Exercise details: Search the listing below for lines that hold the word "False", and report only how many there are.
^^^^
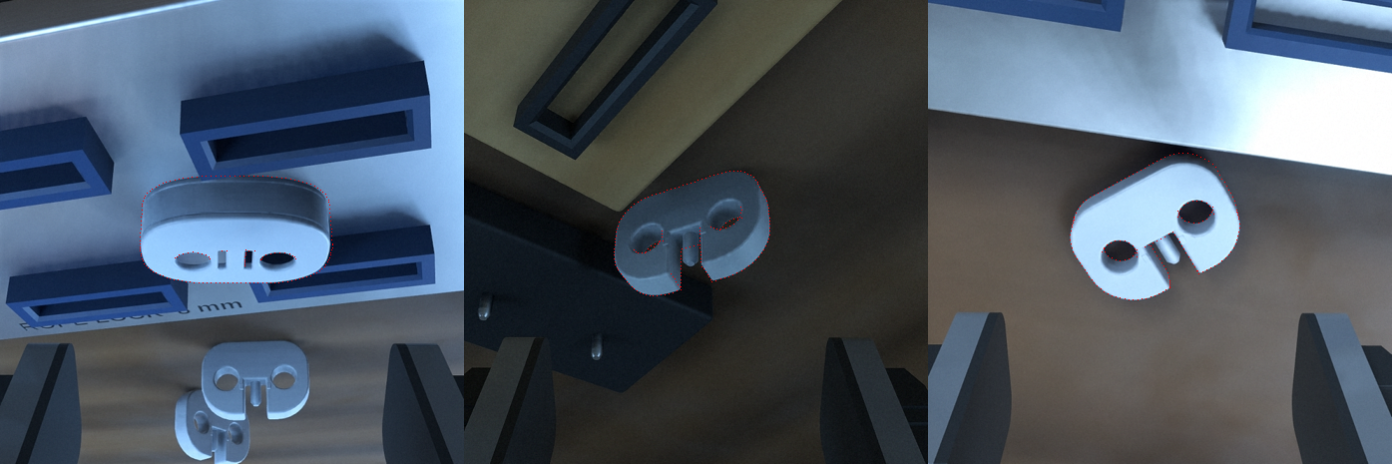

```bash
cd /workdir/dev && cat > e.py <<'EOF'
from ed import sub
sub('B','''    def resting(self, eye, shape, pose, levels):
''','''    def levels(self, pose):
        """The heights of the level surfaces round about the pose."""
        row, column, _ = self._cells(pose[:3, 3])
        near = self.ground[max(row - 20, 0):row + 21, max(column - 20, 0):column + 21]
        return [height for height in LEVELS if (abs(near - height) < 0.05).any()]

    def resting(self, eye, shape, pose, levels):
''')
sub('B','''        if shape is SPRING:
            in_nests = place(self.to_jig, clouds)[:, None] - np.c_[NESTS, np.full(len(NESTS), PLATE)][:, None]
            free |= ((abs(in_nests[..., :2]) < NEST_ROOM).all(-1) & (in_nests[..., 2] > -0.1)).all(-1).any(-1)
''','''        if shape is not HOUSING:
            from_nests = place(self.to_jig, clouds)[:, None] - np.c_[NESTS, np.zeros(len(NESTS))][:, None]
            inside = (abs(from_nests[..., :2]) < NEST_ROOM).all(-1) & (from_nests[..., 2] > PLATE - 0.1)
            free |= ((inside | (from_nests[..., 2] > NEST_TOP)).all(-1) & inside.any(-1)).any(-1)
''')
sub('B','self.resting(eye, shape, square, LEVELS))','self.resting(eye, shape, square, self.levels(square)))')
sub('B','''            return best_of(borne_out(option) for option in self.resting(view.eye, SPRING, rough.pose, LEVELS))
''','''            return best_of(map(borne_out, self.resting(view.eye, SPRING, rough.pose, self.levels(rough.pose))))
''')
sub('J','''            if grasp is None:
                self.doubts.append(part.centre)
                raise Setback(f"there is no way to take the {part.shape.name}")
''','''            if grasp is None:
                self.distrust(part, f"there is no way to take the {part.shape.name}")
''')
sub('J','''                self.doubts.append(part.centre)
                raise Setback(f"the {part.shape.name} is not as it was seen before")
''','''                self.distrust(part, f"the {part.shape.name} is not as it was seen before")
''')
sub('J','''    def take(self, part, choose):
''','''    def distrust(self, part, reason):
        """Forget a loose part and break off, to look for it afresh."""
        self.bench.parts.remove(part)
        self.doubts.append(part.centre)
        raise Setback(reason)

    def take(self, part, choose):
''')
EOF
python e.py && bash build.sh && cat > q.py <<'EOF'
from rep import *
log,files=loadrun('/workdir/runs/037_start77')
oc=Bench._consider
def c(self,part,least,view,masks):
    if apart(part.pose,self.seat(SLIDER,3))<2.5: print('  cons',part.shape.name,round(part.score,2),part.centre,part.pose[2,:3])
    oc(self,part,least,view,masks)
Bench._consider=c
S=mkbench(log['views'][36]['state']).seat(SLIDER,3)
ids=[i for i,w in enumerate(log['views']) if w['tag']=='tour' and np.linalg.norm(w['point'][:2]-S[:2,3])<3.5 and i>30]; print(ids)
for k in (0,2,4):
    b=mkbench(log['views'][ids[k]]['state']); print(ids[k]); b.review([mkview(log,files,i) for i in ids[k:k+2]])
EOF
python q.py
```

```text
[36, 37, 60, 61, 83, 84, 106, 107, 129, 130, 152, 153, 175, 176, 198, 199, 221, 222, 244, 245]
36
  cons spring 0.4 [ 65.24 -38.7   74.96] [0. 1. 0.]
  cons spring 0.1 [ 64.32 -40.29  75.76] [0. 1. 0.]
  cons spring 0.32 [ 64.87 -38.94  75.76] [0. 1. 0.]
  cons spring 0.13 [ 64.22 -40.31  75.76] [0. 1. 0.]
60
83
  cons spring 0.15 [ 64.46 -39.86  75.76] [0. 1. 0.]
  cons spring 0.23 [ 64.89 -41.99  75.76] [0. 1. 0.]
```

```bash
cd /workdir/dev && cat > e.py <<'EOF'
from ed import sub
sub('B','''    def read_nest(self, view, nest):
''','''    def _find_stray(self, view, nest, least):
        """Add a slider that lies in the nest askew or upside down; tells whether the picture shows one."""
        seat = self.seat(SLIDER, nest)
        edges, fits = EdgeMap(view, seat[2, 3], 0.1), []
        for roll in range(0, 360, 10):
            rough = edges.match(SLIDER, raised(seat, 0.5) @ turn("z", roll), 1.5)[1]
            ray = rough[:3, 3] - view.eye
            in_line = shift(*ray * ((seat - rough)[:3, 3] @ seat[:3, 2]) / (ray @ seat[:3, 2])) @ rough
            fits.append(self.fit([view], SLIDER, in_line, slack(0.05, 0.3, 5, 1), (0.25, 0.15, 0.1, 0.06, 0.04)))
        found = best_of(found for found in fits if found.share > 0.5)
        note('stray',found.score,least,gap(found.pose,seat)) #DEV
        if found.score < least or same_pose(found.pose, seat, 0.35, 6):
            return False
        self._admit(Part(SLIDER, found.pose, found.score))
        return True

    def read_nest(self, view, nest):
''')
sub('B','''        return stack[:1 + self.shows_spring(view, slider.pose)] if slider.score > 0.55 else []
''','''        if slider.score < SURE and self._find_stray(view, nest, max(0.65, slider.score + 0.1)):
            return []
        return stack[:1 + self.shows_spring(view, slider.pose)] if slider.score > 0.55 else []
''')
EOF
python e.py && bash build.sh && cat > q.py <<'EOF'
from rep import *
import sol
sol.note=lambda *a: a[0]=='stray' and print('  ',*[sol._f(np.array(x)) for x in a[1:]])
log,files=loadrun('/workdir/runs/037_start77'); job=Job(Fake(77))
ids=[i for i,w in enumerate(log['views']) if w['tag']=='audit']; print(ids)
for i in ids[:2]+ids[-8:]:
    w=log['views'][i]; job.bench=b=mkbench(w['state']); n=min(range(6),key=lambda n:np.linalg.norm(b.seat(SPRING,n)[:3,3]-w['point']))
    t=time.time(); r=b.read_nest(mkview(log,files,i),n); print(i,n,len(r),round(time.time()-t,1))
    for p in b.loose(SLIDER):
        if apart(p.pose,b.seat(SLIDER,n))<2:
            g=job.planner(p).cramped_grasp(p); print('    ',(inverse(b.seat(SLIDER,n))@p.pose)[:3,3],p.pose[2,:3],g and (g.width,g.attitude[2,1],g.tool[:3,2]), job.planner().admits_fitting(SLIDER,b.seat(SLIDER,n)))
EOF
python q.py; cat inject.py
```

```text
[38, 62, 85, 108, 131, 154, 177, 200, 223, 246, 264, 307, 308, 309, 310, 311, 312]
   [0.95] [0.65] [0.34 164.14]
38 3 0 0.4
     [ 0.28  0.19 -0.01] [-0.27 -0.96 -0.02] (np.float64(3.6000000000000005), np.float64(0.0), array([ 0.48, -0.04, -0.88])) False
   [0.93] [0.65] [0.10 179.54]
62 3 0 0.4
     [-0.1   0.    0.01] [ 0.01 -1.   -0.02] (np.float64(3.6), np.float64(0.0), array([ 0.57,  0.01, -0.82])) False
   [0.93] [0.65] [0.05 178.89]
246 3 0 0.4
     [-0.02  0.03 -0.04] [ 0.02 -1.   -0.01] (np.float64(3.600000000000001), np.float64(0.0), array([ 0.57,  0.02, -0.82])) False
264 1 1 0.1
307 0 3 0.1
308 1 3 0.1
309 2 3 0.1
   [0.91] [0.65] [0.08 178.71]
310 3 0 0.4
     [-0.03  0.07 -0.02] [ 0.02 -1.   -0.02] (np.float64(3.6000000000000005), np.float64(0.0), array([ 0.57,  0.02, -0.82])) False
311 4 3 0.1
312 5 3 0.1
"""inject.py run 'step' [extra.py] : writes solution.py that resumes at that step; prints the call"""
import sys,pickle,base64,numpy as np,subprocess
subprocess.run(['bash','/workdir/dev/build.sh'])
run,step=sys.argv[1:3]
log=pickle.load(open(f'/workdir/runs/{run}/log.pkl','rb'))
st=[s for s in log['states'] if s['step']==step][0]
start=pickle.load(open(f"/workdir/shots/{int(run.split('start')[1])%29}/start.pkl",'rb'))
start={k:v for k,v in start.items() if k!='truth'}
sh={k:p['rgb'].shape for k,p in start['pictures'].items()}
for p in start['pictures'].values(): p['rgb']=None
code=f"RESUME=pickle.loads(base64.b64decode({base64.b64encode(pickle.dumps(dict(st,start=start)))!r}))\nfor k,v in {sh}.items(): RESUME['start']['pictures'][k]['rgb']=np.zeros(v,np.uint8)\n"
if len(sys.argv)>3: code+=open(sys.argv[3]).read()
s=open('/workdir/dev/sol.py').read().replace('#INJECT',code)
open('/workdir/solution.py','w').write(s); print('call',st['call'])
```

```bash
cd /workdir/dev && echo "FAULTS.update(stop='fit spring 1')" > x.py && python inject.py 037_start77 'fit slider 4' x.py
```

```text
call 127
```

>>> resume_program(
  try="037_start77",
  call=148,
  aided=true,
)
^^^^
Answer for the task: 5